Is there a Cayley resolvent for sextic polynomials?
I have no Galois Theory knowledge and a specific sextic polynomial that I'd like to prove has roots that are inexpressible with radicals. Putting it into Wolfram Alpha yields only approximations, but I'm looking for a more rigorous argument than this.

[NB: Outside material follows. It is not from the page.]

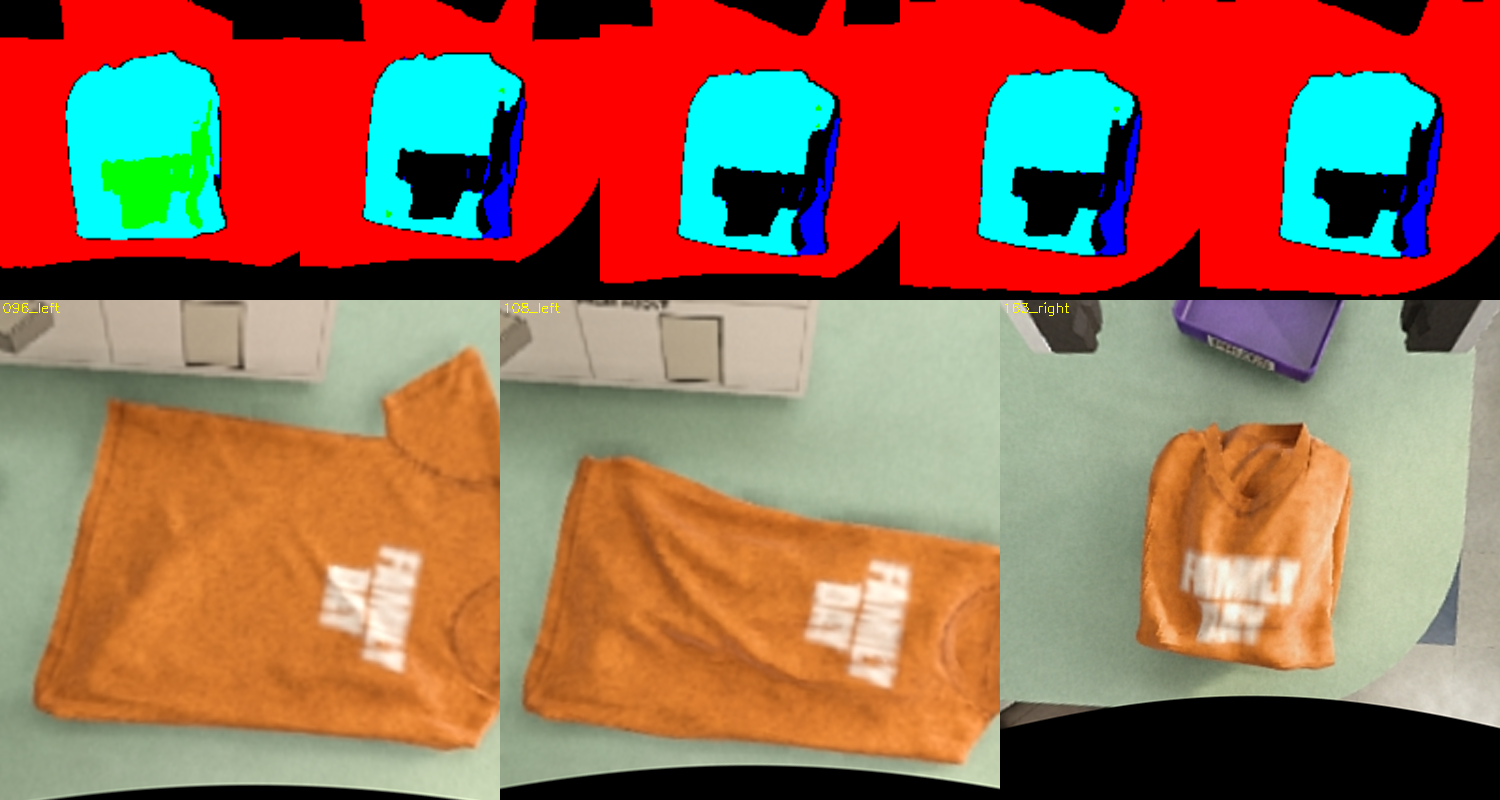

Searching on Wikipedia, I found out about Cayley's Resolvent, which provides a nice deterministic test for when the roots of a quintic are expresssible with radicals. Is there an analogue for sextics (or even higher dimensions)? If so, could someone point me towards a paper or book where this test is proven (or even just reputably claimed) to work, for the purpose of citation?
Solution 1:
Thomas Hagedorn's 1999 paper General Formulas for Solvable Sextic Equations uses two resolvents of degrees $10$ and $15$, denoted $f_{10}$ and $f_{15}$ respectively – necessary because two groups of orders $48$ and $72$ are needed to exactly cover all transitive solvable groups on $6$ elements as subgroups – to determine solvability of a sextic. At least one of the following has to hold:
- $f_{10}$ has a rational root
- $f_{15}$ has a rational root of multiplicity not $5$
- $f_{15}$ has a rational root of multiplicity $5$ and $f_{10}$'s $\mathbb Q$-irreducible factorisation has degrees $4,6$
If the Galois group is contained in the order-$72$ group there is a quadratic extension over which the sextic splits into two cubics. If contained in the order-$48$ group there is a cubic extension over which the sextic splits into a quadratic and quartic.